Good evening David, Thanks for the help, I do appreciate it greatly. It is great having computer friends like you to help out in these situations. It is fixed for now, I think. It was the mother board power supply cable that was reversed. Boy it is great to have my computer back now.

It is awful being without a computer, isn't is, especially now because I have started doing some business on the internet selling antique steel engravings at auction through the internet and I was in the middle of some transactions.
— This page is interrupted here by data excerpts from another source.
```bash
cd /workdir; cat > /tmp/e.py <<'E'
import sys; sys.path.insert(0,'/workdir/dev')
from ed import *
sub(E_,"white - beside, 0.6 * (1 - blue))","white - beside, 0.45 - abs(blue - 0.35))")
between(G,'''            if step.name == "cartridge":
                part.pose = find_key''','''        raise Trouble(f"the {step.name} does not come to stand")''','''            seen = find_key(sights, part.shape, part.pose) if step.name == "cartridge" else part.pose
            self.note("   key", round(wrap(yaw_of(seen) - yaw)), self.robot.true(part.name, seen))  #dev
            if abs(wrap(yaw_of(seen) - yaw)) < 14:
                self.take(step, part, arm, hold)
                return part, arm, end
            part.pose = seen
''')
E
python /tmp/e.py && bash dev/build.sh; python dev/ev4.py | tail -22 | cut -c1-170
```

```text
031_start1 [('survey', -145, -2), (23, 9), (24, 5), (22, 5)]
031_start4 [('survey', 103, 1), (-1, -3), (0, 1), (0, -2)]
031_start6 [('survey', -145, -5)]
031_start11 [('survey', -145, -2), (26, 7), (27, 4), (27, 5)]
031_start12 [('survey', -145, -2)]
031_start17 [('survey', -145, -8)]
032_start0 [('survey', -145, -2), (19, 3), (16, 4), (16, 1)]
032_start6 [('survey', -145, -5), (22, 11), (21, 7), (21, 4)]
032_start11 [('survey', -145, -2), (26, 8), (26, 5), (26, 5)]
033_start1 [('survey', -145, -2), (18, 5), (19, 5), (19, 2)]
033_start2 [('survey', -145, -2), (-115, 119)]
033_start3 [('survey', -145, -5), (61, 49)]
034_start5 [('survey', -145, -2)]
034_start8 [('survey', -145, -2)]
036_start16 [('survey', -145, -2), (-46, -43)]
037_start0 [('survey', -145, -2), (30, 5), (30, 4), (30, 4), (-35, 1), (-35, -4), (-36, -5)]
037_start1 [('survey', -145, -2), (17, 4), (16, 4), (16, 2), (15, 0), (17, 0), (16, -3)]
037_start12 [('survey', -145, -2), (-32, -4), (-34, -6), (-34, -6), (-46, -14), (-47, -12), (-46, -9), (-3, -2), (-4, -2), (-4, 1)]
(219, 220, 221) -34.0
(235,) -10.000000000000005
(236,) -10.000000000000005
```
Have a great day and thanks again.

Kind regards,
Margaret



To: David M Gambs who wrote (20871)9/5/1998 11:53:00 PM
From: Gerald Walls  Read Replies (1) | Respond to of 27012
 
If all the above doesn't help, post again and we'll put our heads together to see if we can come up with anything else. The above are the most common.

How about this one, probably a little more complicated.

I'm assembling a new computer with the following:

Motherboard: Asus P2B (Intel 440BX chipset, Award BIOS)

Processor: Intel Celeron 300A

Memory: 64 MB PC-100 (first LGS 7ns now some other brand 8ns)

Video: 4mb Graphics Blaster-PCI (first was 8mb ATI All-in-Wonder Pro AGP, then switched to known-working card)

Eventually I intend to overclock this baby, but for now I'm just trying to get it to work at advertised speed.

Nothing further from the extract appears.